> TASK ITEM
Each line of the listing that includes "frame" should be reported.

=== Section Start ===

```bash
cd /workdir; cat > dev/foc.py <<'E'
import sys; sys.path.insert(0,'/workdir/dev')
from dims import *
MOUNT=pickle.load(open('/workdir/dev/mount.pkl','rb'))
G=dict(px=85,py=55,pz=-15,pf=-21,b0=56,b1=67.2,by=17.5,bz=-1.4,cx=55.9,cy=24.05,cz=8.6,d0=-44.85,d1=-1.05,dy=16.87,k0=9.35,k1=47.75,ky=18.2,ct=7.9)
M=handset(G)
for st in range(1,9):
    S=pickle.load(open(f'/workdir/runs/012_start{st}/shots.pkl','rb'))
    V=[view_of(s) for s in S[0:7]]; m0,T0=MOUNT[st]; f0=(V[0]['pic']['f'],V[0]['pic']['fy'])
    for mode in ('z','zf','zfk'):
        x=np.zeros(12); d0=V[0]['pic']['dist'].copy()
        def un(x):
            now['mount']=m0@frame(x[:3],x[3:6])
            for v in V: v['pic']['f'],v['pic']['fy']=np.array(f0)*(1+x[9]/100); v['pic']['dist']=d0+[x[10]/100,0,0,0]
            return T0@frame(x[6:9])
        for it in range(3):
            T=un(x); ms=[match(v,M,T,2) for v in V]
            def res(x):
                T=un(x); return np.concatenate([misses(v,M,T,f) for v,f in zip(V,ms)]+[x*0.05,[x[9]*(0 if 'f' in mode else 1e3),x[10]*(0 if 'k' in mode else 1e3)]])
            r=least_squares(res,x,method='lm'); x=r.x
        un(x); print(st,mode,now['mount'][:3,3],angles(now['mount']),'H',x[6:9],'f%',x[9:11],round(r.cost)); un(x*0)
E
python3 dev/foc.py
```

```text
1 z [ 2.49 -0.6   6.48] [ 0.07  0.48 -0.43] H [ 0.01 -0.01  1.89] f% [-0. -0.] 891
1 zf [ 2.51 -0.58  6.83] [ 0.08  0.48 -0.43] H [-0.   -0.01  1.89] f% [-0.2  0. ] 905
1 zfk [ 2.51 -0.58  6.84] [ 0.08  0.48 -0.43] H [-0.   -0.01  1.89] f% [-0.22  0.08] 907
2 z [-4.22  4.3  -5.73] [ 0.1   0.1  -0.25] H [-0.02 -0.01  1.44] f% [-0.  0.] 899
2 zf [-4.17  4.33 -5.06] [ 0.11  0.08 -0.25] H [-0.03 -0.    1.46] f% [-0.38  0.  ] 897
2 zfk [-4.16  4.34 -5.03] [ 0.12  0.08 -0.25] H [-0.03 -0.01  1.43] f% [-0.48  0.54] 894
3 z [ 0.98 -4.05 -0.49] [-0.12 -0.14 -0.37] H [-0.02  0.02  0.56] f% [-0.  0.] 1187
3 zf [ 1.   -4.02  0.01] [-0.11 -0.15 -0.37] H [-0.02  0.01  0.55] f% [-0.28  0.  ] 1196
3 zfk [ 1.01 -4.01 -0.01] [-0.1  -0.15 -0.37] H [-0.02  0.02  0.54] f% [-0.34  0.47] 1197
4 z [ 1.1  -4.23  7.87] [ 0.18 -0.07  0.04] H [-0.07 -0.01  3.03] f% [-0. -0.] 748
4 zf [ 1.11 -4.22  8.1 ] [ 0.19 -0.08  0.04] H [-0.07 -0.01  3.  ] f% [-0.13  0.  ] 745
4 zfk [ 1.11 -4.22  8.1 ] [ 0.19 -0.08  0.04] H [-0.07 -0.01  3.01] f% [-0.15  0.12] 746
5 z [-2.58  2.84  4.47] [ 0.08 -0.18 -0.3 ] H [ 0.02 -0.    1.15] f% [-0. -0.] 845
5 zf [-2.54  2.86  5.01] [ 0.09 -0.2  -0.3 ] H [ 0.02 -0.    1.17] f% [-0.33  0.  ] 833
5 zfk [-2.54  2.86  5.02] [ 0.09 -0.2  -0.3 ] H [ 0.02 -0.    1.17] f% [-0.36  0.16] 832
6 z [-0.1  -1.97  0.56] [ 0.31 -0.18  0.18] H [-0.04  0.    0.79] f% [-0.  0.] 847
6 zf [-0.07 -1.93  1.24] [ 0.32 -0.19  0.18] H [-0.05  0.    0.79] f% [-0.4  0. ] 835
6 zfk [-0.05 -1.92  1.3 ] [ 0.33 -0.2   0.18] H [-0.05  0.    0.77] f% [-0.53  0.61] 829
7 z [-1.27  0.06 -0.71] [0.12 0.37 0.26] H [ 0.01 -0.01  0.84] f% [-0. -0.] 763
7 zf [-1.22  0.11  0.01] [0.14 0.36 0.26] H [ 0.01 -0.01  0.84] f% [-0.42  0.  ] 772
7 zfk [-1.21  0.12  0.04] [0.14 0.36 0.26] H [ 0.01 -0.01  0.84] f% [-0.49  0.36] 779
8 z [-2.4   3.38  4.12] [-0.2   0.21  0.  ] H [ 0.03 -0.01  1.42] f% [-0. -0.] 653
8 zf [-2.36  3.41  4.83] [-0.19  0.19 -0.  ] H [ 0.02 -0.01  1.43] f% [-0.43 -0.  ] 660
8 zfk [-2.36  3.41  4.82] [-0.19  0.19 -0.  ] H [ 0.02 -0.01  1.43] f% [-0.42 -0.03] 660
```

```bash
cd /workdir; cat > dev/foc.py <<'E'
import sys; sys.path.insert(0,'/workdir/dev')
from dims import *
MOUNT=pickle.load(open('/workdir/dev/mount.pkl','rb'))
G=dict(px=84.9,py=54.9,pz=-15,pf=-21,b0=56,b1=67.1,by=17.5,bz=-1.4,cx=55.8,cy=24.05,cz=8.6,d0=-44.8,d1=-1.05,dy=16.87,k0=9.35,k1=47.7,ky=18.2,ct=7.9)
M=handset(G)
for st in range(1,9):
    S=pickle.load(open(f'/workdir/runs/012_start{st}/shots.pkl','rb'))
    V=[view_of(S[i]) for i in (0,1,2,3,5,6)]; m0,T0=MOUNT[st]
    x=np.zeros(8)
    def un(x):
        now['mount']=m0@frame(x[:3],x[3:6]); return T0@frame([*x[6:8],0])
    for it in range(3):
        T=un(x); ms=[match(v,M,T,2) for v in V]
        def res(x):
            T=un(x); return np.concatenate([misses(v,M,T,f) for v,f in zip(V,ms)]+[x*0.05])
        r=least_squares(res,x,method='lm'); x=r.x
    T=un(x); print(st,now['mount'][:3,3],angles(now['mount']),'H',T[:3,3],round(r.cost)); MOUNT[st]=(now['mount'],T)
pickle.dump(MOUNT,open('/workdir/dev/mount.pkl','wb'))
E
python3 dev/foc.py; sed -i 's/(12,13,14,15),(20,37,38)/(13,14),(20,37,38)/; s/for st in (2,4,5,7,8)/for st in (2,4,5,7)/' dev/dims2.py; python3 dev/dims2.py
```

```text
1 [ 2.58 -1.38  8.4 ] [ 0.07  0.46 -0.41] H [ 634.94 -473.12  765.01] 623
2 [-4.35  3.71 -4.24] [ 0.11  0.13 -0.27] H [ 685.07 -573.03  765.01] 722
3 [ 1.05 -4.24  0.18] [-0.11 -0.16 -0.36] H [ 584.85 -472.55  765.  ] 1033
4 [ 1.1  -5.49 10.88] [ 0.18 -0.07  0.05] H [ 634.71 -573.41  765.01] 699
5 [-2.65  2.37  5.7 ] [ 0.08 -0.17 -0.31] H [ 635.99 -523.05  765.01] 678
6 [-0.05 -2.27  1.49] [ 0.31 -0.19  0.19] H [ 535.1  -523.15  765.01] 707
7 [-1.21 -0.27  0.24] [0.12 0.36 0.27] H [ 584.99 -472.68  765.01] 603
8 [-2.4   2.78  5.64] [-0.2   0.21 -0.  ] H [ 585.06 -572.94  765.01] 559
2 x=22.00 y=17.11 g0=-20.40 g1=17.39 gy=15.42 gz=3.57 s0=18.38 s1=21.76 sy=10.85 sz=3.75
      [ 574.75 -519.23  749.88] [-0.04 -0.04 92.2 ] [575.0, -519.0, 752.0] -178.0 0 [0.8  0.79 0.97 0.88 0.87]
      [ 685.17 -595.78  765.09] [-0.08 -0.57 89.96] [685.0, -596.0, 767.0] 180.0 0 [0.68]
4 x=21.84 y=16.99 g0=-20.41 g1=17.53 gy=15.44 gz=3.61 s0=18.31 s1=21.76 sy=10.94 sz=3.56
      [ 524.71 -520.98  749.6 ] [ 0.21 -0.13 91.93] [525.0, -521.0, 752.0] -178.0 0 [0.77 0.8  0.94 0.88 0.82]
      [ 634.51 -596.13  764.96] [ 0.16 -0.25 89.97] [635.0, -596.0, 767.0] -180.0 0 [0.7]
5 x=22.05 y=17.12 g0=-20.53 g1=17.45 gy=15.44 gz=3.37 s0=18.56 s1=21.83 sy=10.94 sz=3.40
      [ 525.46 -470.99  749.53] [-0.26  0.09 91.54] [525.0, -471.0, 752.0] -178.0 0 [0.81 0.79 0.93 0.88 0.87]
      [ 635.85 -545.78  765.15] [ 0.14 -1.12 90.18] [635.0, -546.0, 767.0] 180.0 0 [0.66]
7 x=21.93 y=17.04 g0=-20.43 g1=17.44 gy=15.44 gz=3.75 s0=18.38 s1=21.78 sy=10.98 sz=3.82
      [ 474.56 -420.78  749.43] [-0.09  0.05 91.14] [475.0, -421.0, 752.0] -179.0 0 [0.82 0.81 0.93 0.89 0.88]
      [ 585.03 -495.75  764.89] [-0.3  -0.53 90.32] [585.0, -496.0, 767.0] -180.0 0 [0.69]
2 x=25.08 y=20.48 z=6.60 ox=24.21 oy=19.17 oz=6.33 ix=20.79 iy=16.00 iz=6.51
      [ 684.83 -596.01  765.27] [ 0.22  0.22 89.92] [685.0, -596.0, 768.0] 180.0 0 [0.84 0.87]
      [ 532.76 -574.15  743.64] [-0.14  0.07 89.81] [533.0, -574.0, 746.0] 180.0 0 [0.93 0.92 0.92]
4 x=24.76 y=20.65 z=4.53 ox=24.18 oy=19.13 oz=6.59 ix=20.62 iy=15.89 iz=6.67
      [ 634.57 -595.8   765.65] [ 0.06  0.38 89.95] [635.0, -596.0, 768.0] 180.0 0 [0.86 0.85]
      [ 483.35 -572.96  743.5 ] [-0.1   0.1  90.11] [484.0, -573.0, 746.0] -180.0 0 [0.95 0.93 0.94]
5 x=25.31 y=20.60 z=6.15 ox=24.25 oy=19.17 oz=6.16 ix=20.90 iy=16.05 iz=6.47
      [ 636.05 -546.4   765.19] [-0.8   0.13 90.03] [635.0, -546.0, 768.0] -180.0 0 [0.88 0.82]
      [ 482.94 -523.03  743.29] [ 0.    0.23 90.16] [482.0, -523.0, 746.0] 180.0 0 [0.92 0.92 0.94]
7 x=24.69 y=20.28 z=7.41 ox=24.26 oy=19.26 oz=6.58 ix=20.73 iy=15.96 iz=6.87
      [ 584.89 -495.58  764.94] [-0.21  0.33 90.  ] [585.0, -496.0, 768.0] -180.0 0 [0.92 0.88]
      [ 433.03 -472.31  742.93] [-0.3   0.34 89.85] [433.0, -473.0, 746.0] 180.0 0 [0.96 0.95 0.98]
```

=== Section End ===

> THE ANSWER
            now['mount']=m0@frame(x[:3],x[3:6])
            return T0@frame(x[6:9])
        now['mount']=m0@frame(x[:3],x[3:6]); return T0@frame([*x[6:8],0])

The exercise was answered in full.